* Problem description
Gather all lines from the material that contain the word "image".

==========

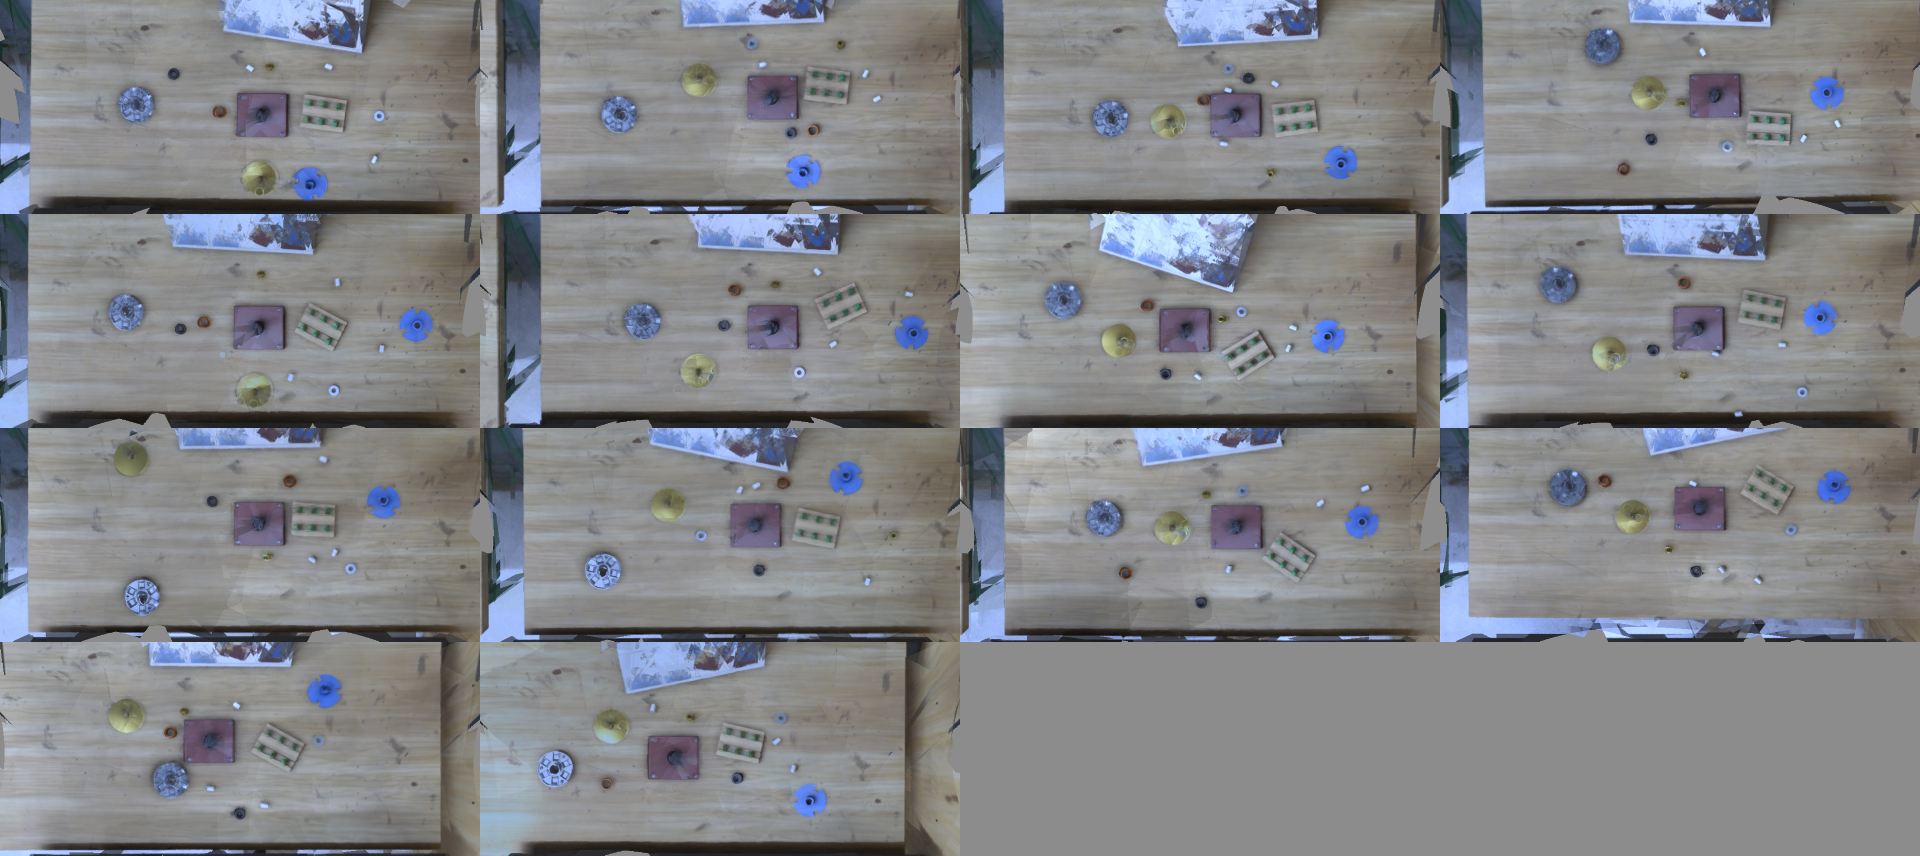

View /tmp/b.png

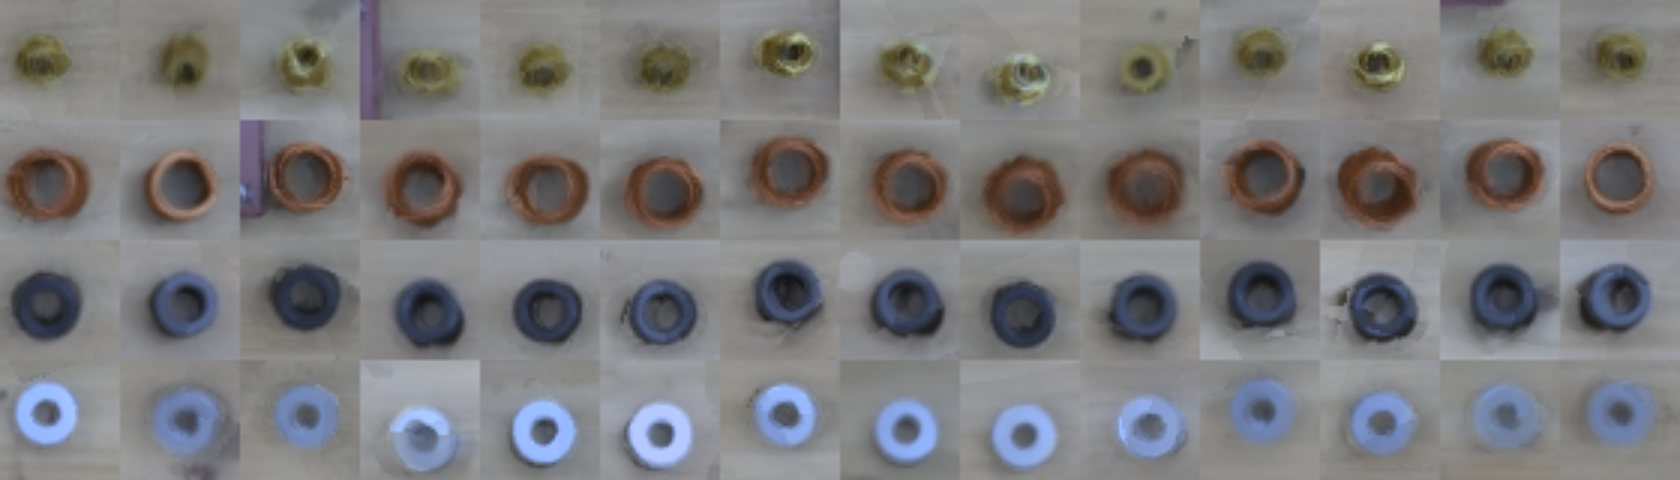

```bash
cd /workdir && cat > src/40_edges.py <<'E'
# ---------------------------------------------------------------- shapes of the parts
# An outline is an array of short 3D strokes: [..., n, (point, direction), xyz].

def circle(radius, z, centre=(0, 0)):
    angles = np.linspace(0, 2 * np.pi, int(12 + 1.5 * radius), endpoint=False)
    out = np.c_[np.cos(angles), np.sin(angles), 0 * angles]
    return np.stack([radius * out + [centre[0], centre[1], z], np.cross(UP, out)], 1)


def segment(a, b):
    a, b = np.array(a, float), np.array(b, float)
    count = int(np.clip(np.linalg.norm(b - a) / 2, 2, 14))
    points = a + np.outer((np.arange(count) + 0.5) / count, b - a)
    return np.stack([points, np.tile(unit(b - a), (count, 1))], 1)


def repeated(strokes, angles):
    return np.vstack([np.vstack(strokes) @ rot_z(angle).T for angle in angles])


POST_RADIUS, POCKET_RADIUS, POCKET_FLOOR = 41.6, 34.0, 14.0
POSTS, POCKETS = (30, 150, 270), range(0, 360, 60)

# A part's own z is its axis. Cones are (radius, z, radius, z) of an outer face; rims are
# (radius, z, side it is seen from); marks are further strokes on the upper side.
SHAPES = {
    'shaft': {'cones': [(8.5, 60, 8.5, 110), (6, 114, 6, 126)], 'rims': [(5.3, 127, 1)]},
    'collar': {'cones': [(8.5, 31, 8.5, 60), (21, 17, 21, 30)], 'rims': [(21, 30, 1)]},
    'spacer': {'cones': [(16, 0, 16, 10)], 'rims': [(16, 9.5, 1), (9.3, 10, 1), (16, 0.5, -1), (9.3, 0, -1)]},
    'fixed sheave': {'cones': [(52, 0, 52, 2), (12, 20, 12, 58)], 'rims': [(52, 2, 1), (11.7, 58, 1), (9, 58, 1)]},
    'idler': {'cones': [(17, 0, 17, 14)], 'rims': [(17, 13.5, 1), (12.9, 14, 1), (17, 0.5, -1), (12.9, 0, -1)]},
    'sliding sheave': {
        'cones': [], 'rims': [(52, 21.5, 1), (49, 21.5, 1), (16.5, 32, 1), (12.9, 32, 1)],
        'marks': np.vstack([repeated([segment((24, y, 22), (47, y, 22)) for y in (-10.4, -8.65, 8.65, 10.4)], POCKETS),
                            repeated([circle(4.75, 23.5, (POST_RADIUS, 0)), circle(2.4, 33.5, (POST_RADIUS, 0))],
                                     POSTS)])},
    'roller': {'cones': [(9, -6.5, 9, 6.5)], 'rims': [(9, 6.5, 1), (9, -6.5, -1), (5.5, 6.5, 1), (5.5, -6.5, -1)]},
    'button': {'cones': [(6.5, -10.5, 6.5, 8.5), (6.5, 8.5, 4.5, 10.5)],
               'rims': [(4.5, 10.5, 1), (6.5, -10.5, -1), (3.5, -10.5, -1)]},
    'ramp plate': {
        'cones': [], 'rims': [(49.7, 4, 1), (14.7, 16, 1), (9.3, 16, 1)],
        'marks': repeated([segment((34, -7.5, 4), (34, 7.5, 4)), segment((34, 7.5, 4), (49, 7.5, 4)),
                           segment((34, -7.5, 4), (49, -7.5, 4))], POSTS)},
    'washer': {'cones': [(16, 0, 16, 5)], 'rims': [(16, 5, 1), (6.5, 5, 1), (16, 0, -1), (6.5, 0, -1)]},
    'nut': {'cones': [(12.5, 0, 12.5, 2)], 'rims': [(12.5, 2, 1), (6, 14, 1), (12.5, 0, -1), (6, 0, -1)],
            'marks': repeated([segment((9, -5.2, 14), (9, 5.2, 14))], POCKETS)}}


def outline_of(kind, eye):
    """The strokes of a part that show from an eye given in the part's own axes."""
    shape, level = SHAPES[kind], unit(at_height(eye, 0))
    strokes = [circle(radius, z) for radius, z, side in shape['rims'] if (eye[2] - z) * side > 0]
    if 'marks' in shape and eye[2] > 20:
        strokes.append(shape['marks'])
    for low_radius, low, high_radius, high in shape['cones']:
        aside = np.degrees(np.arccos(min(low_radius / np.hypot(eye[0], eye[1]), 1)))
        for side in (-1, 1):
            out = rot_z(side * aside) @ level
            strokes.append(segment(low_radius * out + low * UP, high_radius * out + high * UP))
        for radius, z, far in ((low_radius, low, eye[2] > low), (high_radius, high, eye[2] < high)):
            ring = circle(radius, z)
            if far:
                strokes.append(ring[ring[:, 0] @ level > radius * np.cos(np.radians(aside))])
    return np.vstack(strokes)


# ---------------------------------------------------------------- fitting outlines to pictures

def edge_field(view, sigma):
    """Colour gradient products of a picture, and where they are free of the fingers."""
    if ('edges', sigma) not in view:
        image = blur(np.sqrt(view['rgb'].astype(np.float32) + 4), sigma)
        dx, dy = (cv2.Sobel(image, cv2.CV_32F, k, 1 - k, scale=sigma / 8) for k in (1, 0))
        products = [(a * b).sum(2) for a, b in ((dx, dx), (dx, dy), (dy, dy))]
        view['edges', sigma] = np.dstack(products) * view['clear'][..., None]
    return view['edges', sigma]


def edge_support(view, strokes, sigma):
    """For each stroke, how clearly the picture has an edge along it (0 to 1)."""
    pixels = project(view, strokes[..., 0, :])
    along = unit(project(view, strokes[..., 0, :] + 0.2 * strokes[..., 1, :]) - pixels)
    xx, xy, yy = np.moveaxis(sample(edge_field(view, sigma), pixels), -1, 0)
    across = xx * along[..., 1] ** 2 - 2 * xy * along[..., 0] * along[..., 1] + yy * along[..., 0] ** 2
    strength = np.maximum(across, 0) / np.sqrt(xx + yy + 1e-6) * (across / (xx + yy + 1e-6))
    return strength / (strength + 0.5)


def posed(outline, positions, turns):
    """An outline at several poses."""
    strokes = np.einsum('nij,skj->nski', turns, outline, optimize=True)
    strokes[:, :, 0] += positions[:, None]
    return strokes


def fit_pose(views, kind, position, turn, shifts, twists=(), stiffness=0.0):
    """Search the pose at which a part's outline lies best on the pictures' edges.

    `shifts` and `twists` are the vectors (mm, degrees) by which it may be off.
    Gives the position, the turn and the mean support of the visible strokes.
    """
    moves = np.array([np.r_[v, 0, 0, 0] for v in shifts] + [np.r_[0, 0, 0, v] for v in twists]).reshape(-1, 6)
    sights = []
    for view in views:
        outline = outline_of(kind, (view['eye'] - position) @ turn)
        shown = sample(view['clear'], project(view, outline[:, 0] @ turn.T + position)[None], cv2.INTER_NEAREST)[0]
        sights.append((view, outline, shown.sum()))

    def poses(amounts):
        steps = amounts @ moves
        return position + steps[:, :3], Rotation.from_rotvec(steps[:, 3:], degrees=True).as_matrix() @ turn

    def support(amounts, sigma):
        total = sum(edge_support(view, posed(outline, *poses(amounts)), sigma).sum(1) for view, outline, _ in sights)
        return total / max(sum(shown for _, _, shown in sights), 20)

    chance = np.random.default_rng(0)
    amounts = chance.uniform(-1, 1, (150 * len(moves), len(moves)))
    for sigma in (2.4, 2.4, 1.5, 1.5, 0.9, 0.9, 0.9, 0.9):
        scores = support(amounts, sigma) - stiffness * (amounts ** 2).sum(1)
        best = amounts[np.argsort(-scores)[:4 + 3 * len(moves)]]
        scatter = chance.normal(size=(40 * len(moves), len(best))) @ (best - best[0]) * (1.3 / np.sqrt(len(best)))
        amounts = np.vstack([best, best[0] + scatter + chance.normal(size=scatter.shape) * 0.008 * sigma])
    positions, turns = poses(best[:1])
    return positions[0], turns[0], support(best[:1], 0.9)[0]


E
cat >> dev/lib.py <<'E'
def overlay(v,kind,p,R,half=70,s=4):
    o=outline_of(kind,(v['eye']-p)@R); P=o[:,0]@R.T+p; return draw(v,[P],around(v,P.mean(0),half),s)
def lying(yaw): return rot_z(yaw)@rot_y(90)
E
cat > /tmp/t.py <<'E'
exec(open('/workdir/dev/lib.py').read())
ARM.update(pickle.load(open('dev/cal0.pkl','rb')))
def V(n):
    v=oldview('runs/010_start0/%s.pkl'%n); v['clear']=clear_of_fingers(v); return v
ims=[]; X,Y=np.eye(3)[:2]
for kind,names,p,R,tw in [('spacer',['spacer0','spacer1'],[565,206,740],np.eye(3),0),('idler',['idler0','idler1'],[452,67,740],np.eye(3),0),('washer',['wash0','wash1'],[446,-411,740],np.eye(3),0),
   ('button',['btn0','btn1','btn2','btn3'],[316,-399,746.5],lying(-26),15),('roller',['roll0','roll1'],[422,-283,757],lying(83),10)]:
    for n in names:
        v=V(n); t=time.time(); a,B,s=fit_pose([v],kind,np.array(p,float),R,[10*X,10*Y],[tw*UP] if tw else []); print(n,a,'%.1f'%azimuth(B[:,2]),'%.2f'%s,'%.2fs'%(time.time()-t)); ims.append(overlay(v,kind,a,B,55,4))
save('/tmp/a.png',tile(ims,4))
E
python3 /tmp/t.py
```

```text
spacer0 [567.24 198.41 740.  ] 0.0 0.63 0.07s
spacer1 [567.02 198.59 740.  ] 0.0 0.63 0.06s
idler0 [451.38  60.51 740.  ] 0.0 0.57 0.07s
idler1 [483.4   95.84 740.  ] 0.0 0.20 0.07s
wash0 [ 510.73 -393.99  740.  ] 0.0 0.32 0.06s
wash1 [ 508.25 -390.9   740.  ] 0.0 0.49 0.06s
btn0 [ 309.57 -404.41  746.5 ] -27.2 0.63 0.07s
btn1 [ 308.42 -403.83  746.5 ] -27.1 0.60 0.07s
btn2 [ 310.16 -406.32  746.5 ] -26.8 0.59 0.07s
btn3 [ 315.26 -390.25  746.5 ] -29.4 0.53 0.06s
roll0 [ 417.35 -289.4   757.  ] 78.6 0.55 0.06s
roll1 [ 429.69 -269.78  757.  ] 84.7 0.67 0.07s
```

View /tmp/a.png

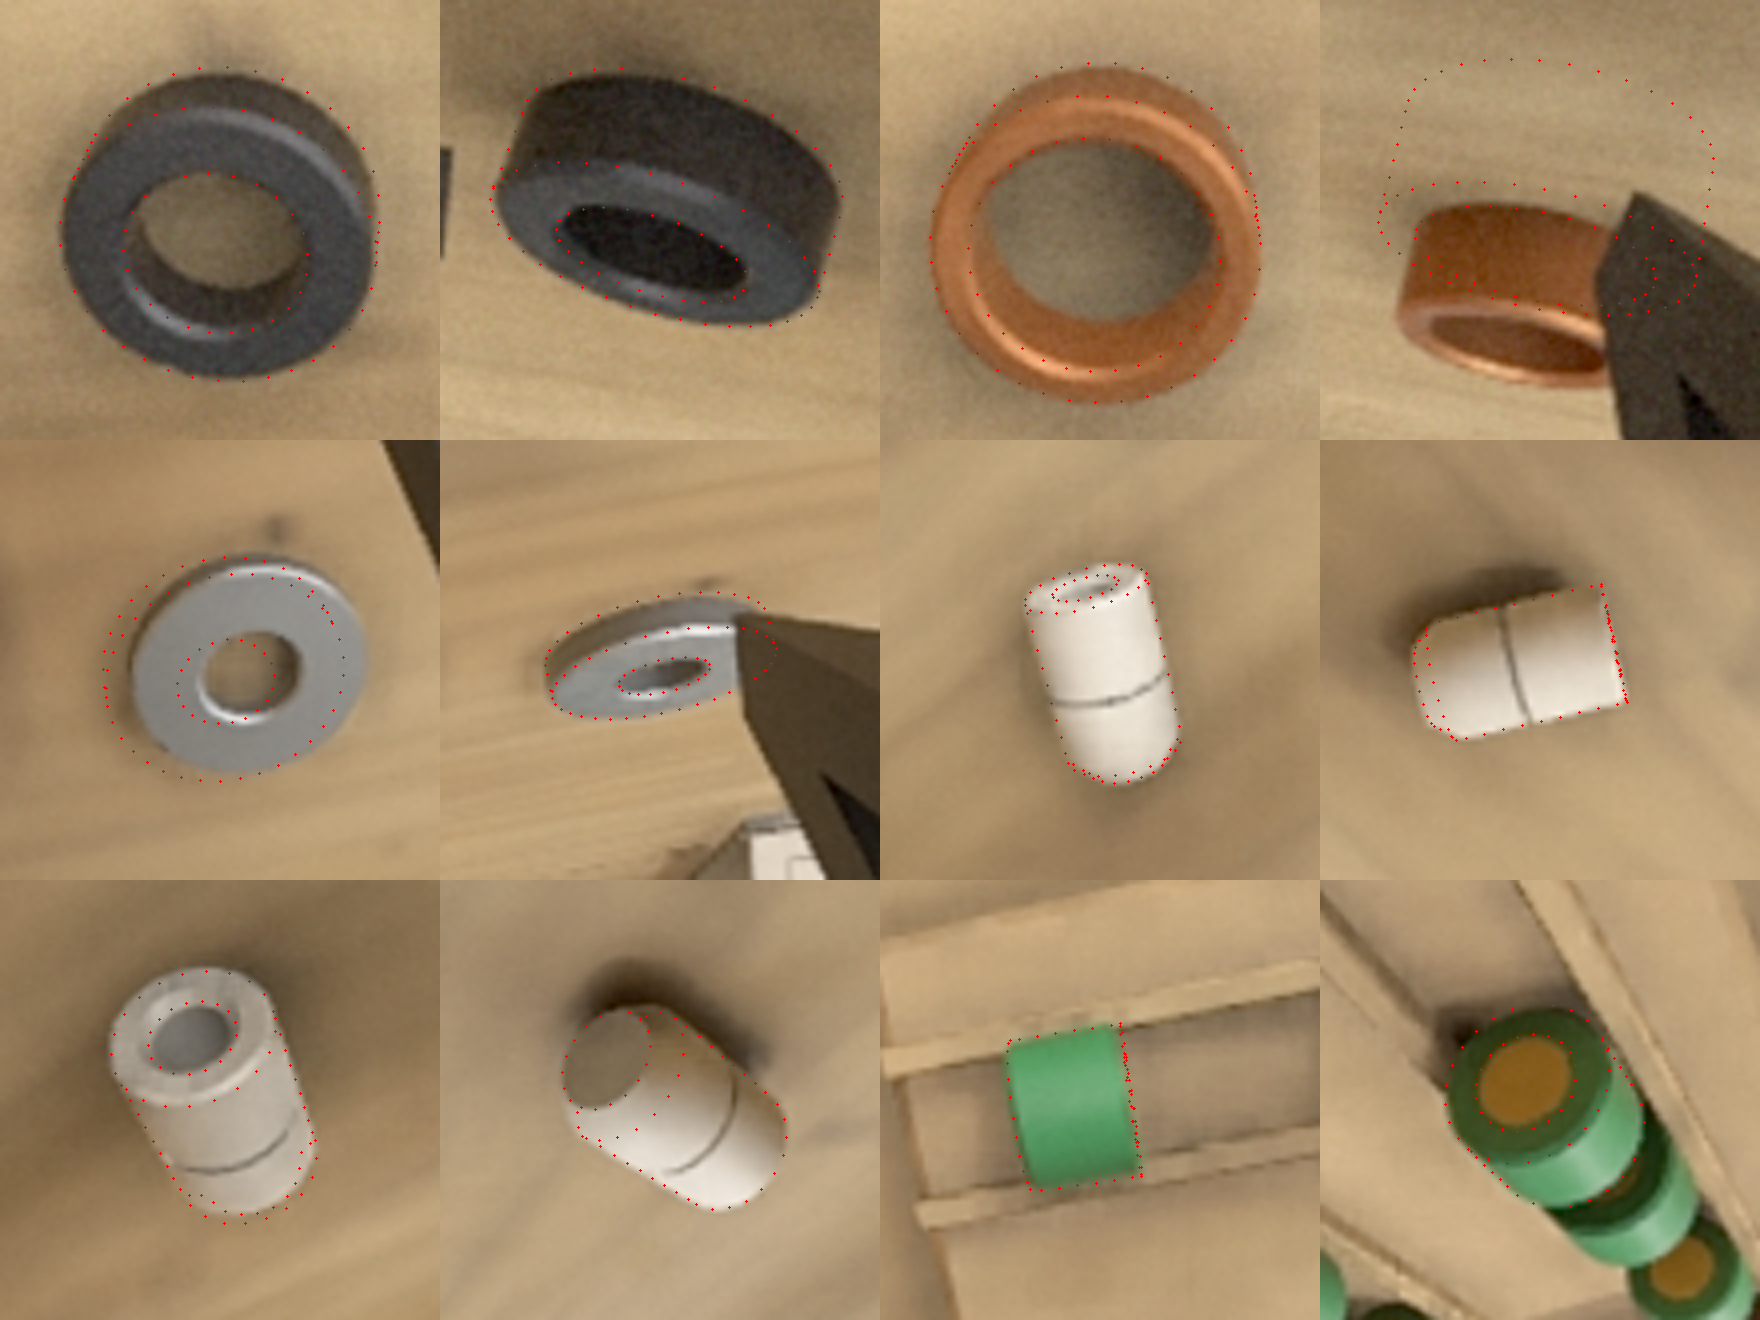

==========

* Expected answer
        image = blur(np.sqrt(view['rgb'].astype(np.float32) + 4), sigma)
        dx, dy = (cv2.Sobel(image, cv2.CV_32F, k, 1 - k, scale=sigma / 8) for k in (1, 0))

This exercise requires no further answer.